We’re excited to share this valuable lesson from Susan P. Joyce of Job-Hunt.org. Susan will be going deeper into the subject of Search Engine Optimization (SEO) for Job Seelers in her presentation at the 2014 Global Career Empowerment Summit.
Internet Search When you type a search query into a Google search bar, the results you see may not be the results the rest of the world sees, especially if you type the same query into Google often – like your name, your business name, or your clients’ names.
Many people don’t understand that Google works very hard to provide users with the results they think that user, specifically, prefers. Gradually over many years, Google has customized the results for all users. So in any given search, you do not see the results someone else doing the same search would see.
Google tries to show you what will be most useful to you. It shows you results based on what you seem to have found useful in your past Google searches (plus your location). They call this “personalization” and, of course, it drives SEO practitioners crazy. Or it did.
When you click on a search result in Google, Google pays attention to where you click – your choices from the options provided. They note how quickly you leave one result to return to the Google search results page and choose another option (a variation on “bounce rate”). They also track the result you chose and stayed at, never returning to the results page again, because that means that Google succeeded in providing you with the information you were seeking. Yes, it is a little creepy that they pay that much attention, but they seem to be doing it for the right reasons (at least publicly).
Google uses the information they collect about your preferences in search results to personalize your future search results. And it’s usually a good thing!

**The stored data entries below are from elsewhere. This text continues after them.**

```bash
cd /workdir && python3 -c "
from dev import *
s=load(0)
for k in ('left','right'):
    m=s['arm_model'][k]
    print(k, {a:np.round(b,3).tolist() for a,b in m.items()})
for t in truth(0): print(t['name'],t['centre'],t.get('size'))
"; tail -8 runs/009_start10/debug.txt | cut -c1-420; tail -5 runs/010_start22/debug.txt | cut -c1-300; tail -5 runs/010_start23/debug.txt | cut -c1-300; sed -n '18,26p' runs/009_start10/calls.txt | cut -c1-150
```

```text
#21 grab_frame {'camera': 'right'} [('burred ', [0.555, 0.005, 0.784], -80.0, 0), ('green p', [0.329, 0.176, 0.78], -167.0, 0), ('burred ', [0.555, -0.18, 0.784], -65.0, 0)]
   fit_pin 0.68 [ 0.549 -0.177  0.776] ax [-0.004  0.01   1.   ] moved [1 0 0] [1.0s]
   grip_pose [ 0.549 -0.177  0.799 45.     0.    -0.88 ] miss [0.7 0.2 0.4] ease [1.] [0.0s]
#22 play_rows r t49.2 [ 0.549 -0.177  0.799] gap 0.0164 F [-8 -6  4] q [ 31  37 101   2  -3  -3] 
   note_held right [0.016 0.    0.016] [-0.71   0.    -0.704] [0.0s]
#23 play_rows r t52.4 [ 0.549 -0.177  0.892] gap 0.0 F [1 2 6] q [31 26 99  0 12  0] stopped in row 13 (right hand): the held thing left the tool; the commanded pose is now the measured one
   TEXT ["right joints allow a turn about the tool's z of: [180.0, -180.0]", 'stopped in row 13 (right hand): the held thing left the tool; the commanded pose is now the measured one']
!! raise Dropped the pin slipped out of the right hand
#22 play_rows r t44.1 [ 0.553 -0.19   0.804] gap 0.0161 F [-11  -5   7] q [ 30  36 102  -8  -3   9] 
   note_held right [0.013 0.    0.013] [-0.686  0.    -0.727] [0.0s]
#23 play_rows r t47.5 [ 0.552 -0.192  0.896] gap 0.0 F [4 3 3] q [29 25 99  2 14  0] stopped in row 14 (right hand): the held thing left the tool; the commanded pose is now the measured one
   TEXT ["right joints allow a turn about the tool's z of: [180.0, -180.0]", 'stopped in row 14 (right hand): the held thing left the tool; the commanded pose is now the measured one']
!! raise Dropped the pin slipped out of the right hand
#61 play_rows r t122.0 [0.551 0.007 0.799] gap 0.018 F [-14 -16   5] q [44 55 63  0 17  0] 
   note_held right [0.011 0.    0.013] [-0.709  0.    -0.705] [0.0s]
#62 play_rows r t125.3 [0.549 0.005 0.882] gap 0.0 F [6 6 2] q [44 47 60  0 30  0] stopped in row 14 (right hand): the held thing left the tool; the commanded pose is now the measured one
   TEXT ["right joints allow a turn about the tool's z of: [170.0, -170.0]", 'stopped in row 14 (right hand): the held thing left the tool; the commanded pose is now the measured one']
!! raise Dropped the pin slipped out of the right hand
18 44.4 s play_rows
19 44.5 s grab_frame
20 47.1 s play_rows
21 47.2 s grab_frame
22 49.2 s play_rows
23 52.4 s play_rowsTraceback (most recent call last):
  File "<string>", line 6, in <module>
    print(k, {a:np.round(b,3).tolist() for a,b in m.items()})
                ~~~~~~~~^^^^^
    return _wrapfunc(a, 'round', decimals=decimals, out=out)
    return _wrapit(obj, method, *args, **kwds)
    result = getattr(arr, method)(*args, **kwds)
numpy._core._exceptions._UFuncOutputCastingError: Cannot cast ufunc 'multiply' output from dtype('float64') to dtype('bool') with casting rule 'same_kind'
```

For example, if you do a search on the term “Boston,” you most likely get results about the city unless you showed interest in Boston College or Boston University in past searches. If you have selected one of those sites frequently in the past, then Google will mix in results about that school with the results about the city. Or, if you are a sports fan, a search on “Boston” will probably result in entries about the city but also entries about the Boston Red Sox, Boston Celtics, and/or Boston Bruins as well as the college sports teams. If you seem to search often for restaurants, the results for the same “Boston” search will probably include the closest Boston Market restaurant location plus entries from your favorite online Boston restaurant guides. Google “personalization” at work!